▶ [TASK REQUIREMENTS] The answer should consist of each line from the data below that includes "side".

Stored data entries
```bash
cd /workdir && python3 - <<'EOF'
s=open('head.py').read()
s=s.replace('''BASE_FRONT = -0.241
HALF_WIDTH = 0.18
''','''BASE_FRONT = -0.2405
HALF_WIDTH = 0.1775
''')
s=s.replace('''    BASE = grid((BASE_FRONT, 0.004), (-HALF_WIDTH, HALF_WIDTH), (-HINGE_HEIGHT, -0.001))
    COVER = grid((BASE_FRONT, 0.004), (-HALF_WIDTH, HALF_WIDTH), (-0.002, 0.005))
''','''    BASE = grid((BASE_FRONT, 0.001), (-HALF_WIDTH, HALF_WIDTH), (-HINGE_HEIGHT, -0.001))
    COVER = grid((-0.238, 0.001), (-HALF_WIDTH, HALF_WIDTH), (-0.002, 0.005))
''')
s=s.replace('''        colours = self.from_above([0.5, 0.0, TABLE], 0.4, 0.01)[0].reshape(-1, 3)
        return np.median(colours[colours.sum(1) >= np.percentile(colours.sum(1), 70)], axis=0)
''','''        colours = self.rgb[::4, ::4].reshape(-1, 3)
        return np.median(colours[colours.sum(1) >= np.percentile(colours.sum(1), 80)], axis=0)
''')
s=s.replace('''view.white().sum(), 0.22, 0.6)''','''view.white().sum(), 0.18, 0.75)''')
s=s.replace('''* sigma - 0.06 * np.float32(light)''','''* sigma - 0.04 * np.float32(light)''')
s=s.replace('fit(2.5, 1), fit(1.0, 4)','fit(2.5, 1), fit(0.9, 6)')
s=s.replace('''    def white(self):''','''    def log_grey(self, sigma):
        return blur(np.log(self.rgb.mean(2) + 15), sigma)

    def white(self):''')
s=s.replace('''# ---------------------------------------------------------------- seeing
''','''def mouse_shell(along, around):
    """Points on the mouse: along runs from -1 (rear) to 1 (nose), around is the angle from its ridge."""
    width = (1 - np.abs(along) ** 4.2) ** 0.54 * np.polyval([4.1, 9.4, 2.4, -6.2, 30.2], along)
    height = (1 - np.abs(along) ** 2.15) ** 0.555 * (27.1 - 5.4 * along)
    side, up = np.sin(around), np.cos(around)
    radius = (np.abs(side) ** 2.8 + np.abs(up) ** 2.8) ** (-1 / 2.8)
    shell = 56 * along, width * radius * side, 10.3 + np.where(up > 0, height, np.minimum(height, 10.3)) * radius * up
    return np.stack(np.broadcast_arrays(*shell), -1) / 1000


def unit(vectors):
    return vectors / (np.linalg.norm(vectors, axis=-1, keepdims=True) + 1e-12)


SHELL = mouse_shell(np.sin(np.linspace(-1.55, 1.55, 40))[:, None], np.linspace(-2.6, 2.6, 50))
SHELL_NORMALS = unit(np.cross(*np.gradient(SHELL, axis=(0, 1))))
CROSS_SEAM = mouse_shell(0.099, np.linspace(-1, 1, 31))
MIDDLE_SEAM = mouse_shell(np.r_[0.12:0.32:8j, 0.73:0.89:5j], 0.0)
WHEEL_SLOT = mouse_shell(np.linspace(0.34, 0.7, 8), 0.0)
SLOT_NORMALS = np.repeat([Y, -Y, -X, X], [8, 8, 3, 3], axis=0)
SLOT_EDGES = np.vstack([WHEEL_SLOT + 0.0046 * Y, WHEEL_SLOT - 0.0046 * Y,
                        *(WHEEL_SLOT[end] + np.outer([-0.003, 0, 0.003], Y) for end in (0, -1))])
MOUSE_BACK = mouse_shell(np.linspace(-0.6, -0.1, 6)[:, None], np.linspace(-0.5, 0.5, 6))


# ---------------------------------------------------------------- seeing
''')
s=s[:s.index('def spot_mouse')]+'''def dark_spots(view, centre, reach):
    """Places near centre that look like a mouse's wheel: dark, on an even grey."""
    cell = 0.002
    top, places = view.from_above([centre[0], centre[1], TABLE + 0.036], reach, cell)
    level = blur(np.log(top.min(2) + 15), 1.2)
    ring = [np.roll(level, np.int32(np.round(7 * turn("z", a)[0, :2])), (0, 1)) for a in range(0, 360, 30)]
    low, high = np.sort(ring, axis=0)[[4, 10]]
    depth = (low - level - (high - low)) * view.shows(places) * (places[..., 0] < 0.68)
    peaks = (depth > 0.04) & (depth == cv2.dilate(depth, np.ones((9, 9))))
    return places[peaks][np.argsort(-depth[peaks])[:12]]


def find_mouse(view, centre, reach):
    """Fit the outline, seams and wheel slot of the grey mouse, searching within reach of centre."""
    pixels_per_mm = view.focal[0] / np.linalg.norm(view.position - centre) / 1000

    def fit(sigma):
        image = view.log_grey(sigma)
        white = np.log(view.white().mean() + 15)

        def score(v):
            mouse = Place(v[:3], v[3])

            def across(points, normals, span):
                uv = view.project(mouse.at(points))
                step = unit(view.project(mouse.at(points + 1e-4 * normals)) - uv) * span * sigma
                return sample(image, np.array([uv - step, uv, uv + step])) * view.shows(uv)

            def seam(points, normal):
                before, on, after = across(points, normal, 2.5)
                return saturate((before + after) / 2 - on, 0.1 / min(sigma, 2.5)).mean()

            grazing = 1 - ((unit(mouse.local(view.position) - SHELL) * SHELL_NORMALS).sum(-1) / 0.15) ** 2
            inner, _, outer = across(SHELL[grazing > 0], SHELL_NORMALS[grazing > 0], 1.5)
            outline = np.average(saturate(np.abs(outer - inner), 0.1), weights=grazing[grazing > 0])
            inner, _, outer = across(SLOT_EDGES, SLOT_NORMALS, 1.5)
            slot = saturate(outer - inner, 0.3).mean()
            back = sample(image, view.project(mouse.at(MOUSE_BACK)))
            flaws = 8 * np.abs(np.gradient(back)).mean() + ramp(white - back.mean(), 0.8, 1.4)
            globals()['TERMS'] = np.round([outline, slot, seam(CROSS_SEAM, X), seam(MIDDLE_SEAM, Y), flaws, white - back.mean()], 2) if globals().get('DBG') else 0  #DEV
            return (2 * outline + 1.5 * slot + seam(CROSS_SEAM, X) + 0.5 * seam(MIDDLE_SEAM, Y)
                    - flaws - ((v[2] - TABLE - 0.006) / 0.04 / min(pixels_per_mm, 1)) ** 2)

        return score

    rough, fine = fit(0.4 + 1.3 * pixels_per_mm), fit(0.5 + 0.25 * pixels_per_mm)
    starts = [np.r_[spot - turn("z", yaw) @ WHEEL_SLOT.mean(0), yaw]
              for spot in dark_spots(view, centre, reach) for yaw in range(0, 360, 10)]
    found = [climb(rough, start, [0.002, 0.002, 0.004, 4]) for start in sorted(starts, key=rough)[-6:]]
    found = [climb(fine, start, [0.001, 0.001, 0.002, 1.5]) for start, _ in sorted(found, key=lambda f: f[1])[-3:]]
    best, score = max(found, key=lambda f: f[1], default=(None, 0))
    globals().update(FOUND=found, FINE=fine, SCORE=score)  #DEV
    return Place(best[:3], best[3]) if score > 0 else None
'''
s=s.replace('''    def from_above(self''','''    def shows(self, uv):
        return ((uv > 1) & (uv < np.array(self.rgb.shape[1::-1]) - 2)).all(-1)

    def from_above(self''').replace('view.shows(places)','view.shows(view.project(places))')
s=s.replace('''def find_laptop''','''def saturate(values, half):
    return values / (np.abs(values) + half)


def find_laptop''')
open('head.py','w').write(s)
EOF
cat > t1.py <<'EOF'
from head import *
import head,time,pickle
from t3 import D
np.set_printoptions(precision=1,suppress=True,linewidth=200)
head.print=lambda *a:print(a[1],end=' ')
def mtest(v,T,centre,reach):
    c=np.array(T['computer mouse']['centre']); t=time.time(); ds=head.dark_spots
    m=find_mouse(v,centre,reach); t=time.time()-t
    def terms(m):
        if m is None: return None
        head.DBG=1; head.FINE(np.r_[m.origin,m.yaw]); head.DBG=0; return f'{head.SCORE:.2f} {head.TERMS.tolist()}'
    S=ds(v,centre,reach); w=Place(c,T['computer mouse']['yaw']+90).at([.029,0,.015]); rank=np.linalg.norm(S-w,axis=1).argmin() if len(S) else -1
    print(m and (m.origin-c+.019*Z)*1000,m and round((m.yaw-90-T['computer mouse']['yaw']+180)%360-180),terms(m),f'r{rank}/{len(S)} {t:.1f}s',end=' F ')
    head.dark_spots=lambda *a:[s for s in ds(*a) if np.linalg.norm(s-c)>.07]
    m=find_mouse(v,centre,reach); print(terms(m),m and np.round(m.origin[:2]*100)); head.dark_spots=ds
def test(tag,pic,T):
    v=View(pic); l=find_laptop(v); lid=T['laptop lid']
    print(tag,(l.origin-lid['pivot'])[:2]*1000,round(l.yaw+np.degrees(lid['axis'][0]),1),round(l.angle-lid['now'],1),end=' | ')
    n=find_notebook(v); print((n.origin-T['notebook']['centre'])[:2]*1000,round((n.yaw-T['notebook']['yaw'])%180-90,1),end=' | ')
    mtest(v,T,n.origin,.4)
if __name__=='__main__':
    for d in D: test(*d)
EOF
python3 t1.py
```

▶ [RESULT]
    side, up = np.sin(around), np.cos(around)
    radius = (np.abs(side) ** 2.8 + np.abs(up) ** 2.8) ** (-1 / 2.8)
    shell = 56 * along, width * radius * side, 10.3 + np.where(up > 0, height, np.minimum(height, 10.3)) * radius * up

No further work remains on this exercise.